No todos, sin embargo, parecían pensar así. En un artículo posterior (La locuacidad del precandidato), Juan Carlos Rodríguez Ibarra, clamaba contra la «ocurrencia» de Pedro Sánchez, uno de los aspirantes, que -saliendo del tono plano de la campaña- había osado proponer para el encaje de Catalunya en España una solución basada en el federalismo asimétrico. Sin discutir el fondo de la propuesta, ni lo acertado o inadecuado de la misma, lo que exasperaba al veterano político era el atrevimiento de expresar opiniones políticas no sancionadas por la línea oficial del partido.

¿Quién le ha dicho a él o a cualquier otro precandidato -tronaba el expresidente extremeño- que puede decir lo que le dé la gana? ¿En qué resolución del partido está escrita una propuesta como esta?

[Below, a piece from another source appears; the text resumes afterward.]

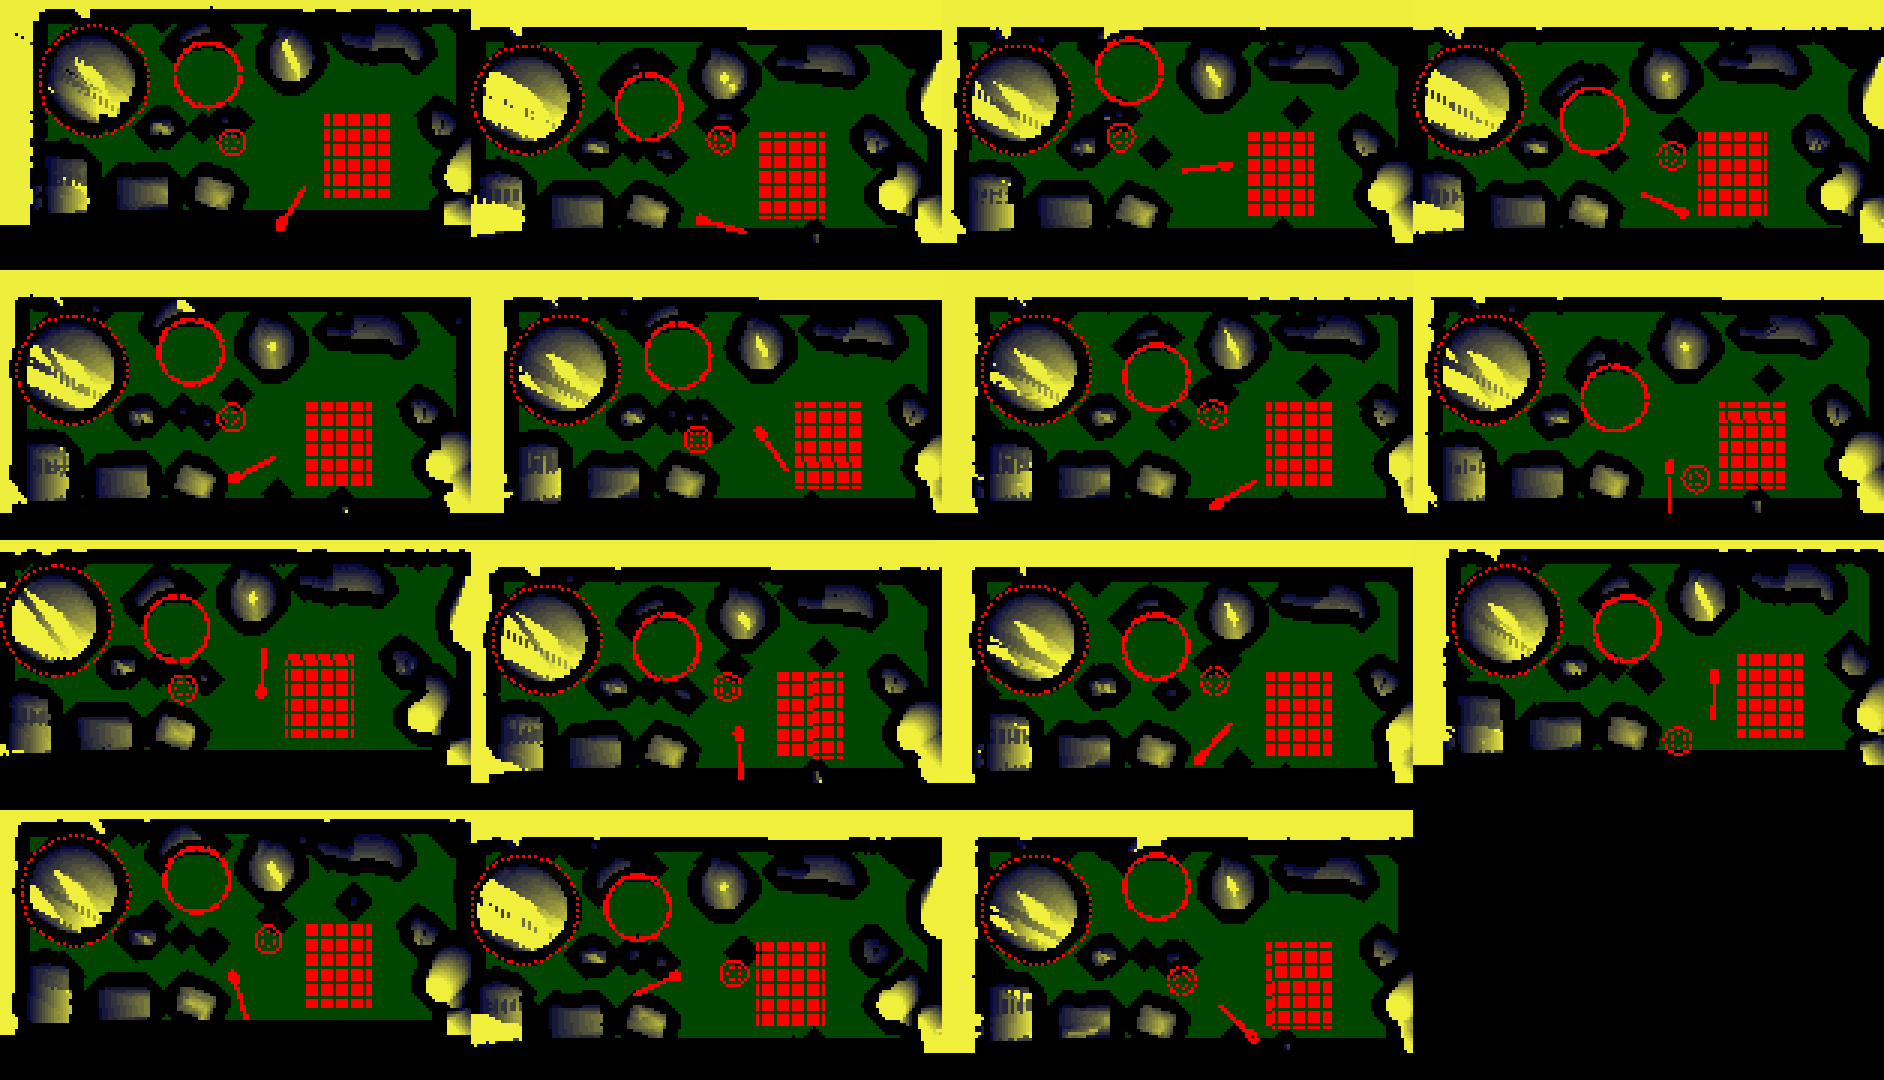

Tras indignarse por la osadía, delimitaba aquello de lo que los aspirantes estarían autorizados, según él, para hablar en la campaña, y lo restringía al tipo de dirección que se propone, los requisitos éticos de los cargos, la amplitud de los consensos o mayorías internas deseables, «…y cosas orgánicas similares». Acababa proponiendo un comité de vigilancia con facultades para «sacar tarjeta amarilla o roja de eliminación» al candidato que se extralimitara.

Desde que leí, hace un montón de años, el Qué hacer, de Lenin, biblia del llamado centralismo democrático, no había caído en mis manos una argumentación tan sectaria y burocrática de lo que debe ser el funcionamiento de un partido político. Desde luego, son argumentos que pertenecen exclusivamente a la peculiar idiosincrasia política de su autor. Sería erróneo e injusto extenderlos a otros sectores del partido. Ni siquiera sería razonable atribuírselos a los llamados aparatos, que parecen estar gestionando aceptablemente un proceso abierto al voto directo de casi 200.000 afiliados.

Lo paradójico del asunto es que los temores de Rodríguez Ibarra no parecen demasiado fundados. En realidad, ya sea porque las tradiciones de partido imponen la autocensura, o bien por el temor a meter la pata y enajenarse apoyos, hemos asistido a una campaña en la que, salvo excepciones, como decíamos al principio, apenas se está hablando de política. Quizá es que la extendida práctica del catch-all party -difuminar voluntariamente los contornos de los programas para atrapar a toda clase de electores potenciales- ha contaminado el proceso interno en el PSOE, creando un tipo de candidato catch-all que asume deliberadamente un perfil bajo de discurso, se provee de una buena colección de mensajes light, lima las aristas de las ideas y las propuestas y acaba finalmente por hablar, casi siempre, de esas «cosas orgánicas» que sugiere Rodríguez Ibarra.

Así no se renuevan los partidos. Pero, además, tampoco se renueva el mensaje que los partidos trasladan de sí mismos a la ciudadanía. Hablando a título personal, a mí me habría gustado que los candidatos a dirigir uno de los grandes partidos españoles discutieran abiertamente sobre federalismo, asimétrico o no. Que, sin morderse la lengua, hablaran sobre modelo territorial, reforma constitucional, regeneración democrática, Europa, reforma educativa,  déficit y deuda, política de energía, reforma fiscal, sector público y muchas otras cosas. Me habría gustado que lo hicieran buscando coincidencias y exteriorizando razonadamente discrepancias. Que aprovecharan la ocasión, con todo su eco mediático, para convertir su partido en ágora pública, abriendo su conversación a la sociedad y estimulando la discusión sobre los grandes asuntos colectivos.

Vivimos tiempos raros, en los que los partidos, ensimismados en sus cosas -que parecen cada vez menos las cosas de todos- evitan cautamente discutir de política. Mientras tanto, la política escapa a otros reductos: se va a las plazas y las redes sociales, y sobre todo a los púlpitos mediáticos, las tertulias y los programas de política espectáculo, donde (en feliz expresión de Víctor Lapuente) ese «periodismo sacerdotal» que nos aqueja descodifica, oficiando de sabelotodo, la realidad que nos circunda y el discurso de quienes nos representan. Una funesta confusión de papeles que nos tiene la deliberación pública hecha unos zorros.